Event Analytics in Splunk ITSI is where you can streamline your incident management workflows, from alert management to incident response triggers.
Get Started with Event Analytics
Ingest events through correlational searches.
The data itself comes from Splunk indexes, but ITSI only focuses on a subset of all Splunk Enterprise data. This subset is generated by correlation searches. A correlation search is a specific type of saved search that generates notable events from the search results.
Configure aggregation policies to group events into episodes.
Once notable events start coming in, they need to be organized so you can start gaining value from them. Configure an aggregation policy to define which notable events are related to each other and group them into episodes. An episode contains a chronological sequence of events that tells the story of a problem or issue. In the backend, a component called the Rules Engine executes the aggregation policies you configure.
For more information, see Overview of aggregation policies in ITSI.
Set up automated actions to take on episodes.
You can run actions on episodes either automatically using aggregation policies or manually in Episode Review. Some actions, like sending an email or pinging a host, are shipped with ITSI. You can also create tickets in external ticketing systems like ServiceNow, Remedy, or VictorOps. Finally, actions can also be modular alerts that are shipped with Splunk add-ons or apps, or custom actions that you configure.
For more information, see Configure episode action rules in ITSI.
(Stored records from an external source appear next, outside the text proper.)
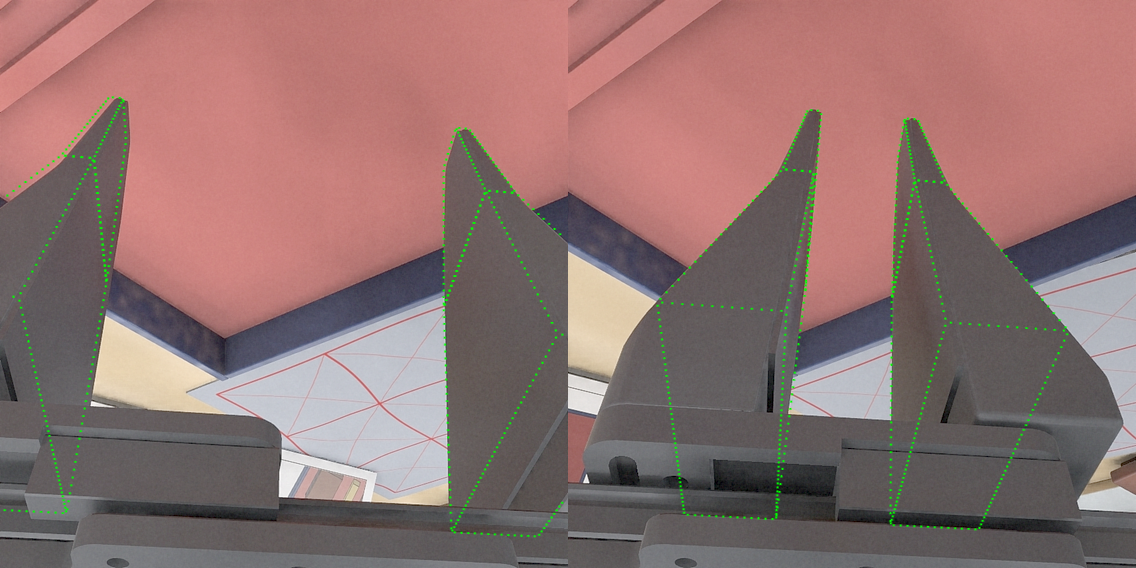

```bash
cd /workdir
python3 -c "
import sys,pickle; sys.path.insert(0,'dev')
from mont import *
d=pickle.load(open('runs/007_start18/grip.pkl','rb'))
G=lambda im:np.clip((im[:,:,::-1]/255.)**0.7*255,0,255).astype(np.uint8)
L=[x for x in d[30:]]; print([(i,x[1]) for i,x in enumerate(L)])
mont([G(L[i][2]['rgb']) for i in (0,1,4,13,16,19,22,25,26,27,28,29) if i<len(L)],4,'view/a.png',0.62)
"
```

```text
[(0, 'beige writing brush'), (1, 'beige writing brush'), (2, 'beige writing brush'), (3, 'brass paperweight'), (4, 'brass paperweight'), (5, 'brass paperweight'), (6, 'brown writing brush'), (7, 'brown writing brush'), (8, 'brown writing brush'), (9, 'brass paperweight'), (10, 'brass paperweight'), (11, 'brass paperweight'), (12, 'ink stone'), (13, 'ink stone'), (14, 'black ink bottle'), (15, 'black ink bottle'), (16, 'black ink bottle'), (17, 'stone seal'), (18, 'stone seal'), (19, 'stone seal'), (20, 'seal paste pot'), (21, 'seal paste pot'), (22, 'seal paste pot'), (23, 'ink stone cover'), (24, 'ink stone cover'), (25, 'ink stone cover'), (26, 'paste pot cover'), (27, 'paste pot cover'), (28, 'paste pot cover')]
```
Event Analytics Best Practices for Third-Party Data Sources
To avoid duplicate events, use the same frequency and time range in correlation searches.
When configuring a correlation search, consider using the same value for the search frequency and time range to avoid duplicate events. For example, a search might run every five minutes and also look back every five minutes.
If there's latency in your data and you need to look for events you might have missed, consider expanding the time range. For example, the search could run every minute but look back 5 minutes.
To reduce load on your system, don't use a time range greater than 5 minutes.
Exceeding a calculation window of 5 minutes can put a lot of load on your system, especially if you have a lot of events coming in. If you want to avoid putting extra load on your system, consider reducing the time range to 5 minutes or less.
One exception is if your data is coming in more sporadically. For example, if your data comes in every 15 minutes, consider using a 15-minute time range.
Normalize all the important fields in your third-party events.
When you're creating correlation searches, don't only normalize on obvious fields that exist in a lot of data sources, like host, severity, event type, message, and so on. It's also important to normalize fields that you know are important in your events. For example, when you're looking at Windows event logs, what do you look at to know if something is good or bad? Normalize those fields as well and use them to build out a common information model.
Perform this normalization process for every data source you have so you can easily identify important fields when creating aggregation policies.
Create one correlation search per data source.
For every third-party data source you're bringing into ITSI, create a single correlation search to normalize those fields and generate notable events. For example, one for SCOM, one for SolarWinds, and so on.
Don't create too many aggregation policies.
Limit the number of aggregation policies you enable in your environment. Too many aggregation policies create too many groups, which produces an overly granular view of your IT environment. By limiting the number of policies, you create more end-to-end visibility and avoid creating silos of collaboration between groups in your organization. Make sure to group events according to how those events are related, not based on how people work to resolve those issues.